Me: I will be taking Aleigha and Allison with me to marriage therapy at 6:00. I would really like for you to come. I believe you need my help and I know I need yours. It's never too late. I love you.

Her: The roads are terrible. Trinity's supposed to have therapy at 3.

She never answers my questions. There has to be something psychological about that.

Many times I stop and think how childish this situation really is. Two adults that can't get their acts together. I couldn't act like a real husband for years, now my wife wants to run away from our problems. This is the stuff you see in middle school.

  • I'm kind of laughing at your description of the stuff of middle school.  That's how I thought of us, two grade school kids that always picked on each other and didn't let go of grudges.  

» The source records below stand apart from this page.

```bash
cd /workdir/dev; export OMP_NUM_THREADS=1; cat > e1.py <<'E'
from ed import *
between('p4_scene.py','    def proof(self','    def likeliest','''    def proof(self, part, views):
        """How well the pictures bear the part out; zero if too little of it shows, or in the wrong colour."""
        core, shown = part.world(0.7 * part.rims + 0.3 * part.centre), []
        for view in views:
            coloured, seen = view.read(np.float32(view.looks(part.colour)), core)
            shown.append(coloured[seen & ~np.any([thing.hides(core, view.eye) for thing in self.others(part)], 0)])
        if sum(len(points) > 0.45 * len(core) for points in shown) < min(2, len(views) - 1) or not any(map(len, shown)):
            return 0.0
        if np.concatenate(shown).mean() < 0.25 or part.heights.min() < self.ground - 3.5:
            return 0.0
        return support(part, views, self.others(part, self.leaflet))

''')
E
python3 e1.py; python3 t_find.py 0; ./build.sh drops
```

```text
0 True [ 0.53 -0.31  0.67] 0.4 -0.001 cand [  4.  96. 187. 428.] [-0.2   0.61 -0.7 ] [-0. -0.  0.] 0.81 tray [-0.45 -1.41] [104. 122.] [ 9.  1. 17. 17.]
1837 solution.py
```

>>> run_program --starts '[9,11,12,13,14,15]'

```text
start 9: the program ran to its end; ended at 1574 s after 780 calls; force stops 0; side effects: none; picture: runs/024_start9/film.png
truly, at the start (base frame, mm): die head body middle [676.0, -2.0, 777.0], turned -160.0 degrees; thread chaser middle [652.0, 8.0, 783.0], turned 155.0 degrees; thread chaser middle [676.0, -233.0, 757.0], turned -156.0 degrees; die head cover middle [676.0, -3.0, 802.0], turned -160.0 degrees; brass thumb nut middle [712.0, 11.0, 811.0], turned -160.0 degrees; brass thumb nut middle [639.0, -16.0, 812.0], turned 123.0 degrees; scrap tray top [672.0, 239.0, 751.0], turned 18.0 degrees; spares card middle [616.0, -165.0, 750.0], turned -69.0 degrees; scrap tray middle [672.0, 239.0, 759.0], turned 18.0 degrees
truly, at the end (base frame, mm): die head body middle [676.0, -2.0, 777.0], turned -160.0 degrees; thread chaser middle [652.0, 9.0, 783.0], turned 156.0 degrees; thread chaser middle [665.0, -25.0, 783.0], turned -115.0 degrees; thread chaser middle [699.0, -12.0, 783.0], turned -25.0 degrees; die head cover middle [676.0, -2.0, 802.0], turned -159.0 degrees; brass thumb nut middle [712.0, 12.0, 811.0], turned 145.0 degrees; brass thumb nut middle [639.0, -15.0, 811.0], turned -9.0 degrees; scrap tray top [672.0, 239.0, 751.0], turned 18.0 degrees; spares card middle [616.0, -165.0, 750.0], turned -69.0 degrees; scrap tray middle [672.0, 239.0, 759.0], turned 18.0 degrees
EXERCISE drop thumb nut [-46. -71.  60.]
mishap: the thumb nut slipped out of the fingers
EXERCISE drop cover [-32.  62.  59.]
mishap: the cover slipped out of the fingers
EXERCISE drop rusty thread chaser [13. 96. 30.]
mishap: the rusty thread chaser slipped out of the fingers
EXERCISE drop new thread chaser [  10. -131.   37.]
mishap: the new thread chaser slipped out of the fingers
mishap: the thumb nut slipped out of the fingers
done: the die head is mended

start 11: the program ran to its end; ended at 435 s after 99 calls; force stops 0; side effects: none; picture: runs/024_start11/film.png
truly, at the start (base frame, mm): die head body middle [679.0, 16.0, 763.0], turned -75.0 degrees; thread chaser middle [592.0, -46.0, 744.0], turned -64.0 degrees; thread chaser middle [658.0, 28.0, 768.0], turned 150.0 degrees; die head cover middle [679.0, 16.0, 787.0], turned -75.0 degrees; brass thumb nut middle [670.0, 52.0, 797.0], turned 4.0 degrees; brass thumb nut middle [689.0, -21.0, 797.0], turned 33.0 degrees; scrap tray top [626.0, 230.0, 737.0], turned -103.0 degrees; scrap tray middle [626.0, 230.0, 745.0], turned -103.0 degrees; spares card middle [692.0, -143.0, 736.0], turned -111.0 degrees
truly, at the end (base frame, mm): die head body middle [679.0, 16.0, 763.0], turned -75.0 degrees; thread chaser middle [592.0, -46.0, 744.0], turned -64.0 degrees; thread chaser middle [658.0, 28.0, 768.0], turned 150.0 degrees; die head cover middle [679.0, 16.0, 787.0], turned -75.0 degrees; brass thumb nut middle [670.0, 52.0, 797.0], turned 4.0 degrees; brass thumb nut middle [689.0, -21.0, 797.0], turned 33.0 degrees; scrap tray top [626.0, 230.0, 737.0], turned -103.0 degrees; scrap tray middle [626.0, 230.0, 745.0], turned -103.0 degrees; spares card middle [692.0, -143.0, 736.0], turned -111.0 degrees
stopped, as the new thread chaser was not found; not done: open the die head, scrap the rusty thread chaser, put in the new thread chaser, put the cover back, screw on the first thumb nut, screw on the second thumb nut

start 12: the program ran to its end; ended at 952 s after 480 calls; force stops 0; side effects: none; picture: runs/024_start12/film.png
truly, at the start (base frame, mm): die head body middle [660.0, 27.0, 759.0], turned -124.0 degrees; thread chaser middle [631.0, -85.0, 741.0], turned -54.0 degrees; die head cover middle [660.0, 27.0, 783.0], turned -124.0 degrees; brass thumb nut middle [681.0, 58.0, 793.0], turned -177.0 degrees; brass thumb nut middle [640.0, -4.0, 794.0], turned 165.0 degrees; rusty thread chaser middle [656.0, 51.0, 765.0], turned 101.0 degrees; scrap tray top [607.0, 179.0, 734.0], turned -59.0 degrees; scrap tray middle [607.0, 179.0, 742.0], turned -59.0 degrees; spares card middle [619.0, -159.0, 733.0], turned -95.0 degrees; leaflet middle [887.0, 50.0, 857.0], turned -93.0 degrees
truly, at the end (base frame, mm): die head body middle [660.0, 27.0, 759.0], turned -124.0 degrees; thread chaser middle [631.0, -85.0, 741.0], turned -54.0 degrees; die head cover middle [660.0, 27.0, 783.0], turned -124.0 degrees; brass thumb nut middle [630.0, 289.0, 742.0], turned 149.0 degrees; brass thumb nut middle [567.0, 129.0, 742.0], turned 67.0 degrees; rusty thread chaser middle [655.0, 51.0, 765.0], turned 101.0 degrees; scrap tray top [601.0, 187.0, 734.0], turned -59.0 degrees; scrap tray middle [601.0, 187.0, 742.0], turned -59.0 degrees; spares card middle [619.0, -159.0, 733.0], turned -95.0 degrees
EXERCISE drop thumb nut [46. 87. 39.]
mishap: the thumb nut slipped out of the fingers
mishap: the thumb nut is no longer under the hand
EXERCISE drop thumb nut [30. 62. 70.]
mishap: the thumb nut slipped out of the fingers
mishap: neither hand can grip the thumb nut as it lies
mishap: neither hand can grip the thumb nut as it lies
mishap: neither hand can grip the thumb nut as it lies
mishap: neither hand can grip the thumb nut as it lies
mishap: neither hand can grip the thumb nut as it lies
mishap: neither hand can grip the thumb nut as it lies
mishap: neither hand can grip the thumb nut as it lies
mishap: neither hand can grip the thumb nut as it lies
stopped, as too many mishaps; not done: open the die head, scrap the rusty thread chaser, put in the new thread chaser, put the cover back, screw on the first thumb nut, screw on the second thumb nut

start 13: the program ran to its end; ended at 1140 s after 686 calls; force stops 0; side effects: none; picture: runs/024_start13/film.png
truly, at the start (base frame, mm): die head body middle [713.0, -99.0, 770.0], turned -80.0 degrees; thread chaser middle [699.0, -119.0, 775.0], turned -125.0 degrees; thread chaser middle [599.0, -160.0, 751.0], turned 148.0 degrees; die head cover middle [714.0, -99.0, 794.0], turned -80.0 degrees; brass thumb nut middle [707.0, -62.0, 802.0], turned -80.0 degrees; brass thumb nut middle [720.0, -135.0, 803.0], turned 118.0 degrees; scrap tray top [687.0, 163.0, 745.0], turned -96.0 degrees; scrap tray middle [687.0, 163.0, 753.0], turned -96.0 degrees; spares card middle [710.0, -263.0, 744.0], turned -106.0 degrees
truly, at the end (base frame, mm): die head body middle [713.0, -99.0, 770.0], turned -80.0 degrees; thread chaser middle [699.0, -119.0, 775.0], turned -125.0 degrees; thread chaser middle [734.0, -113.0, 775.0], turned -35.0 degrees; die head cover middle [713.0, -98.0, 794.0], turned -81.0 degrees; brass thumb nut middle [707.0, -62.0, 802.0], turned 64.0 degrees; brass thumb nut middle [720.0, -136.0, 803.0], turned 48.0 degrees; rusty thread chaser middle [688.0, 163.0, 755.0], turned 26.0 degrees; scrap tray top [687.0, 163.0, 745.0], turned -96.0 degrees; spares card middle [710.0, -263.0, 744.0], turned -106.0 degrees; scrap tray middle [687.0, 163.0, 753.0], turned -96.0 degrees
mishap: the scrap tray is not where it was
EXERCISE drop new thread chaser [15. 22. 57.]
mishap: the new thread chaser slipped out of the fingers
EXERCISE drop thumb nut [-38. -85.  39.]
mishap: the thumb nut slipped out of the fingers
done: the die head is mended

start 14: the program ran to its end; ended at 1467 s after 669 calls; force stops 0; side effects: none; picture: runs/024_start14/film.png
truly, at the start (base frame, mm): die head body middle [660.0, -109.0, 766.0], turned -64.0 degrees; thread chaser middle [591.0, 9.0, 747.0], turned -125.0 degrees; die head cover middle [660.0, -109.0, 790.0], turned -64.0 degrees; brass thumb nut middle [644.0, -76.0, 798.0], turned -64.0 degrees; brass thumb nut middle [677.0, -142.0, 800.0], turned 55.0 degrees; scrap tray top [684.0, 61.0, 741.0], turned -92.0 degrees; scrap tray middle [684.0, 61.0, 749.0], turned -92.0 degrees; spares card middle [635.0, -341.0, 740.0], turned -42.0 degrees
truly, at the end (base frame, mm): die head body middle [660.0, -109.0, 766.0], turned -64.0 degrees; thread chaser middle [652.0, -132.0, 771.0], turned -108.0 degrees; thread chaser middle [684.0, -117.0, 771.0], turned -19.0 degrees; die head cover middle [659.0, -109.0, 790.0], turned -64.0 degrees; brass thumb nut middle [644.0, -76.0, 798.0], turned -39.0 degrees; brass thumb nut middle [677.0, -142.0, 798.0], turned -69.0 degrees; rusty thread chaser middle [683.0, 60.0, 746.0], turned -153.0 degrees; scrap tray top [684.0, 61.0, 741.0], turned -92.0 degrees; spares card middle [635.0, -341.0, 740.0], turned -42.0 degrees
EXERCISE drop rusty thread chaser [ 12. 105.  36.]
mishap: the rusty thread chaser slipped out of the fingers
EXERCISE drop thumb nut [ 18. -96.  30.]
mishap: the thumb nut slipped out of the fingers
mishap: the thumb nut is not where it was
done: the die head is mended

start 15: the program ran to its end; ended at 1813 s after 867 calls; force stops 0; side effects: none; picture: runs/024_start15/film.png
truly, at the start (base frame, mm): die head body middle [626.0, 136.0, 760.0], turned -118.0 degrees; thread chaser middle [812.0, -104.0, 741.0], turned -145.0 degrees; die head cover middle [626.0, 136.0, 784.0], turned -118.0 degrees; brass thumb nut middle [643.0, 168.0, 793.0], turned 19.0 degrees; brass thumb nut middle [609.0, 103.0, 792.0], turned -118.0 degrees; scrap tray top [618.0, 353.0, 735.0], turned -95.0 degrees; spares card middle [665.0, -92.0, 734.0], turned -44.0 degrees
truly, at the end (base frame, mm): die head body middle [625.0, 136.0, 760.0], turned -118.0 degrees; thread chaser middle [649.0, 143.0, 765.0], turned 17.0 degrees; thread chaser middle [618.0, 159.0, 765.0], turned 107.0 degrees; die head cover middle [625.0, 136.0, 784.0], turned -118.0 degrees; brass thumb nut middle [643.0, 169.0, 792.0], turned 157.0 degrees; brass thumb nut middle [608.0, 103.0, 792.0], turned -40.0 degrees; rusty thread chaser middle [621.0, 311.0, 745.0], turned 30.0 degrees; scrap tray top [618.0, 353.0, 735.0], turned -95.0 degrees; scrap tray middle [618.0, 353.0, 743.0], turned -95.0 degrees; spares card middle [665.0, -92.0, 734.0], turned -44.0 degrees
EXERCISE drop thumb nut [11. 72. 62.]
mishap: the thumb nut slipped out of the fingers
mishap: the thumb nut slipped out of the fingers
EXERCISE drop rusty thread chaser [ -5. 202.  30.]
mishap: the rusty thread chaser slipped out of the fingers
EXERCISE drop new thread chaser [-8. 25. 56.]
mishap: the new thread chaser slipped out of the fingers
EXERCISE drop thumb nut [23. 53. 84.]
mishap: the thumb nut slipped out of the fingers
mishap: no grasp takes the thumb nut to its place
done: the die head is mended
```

    But our wives got to the point they felt they couldn't take it any longer.  And now it is our turn to suffer their wrath.  What's the bible say, better to live on a rooftop than to have to deal with an angry wife?  Something like that.  

    But, our wives need us, to see our testimony and us shining Christ's light.  Because the world's easy way out is attractive.  But as you shine the light of Christ, the attractiveness and glitter of the world's ways begins to look faded and rusted.  

    Keep being in Christ, letting Him work in her.

  • YOu see how easy it is to fix this.  For her to grow up and be of Christ.  So easy, but, they don't see that, just as we didn't see that for so long before this trial began.  so, keep giving her time to find Christ like you did.  Something may bring her to a breaking point.

  • Pretty cool way your negative list changed from round one to round two.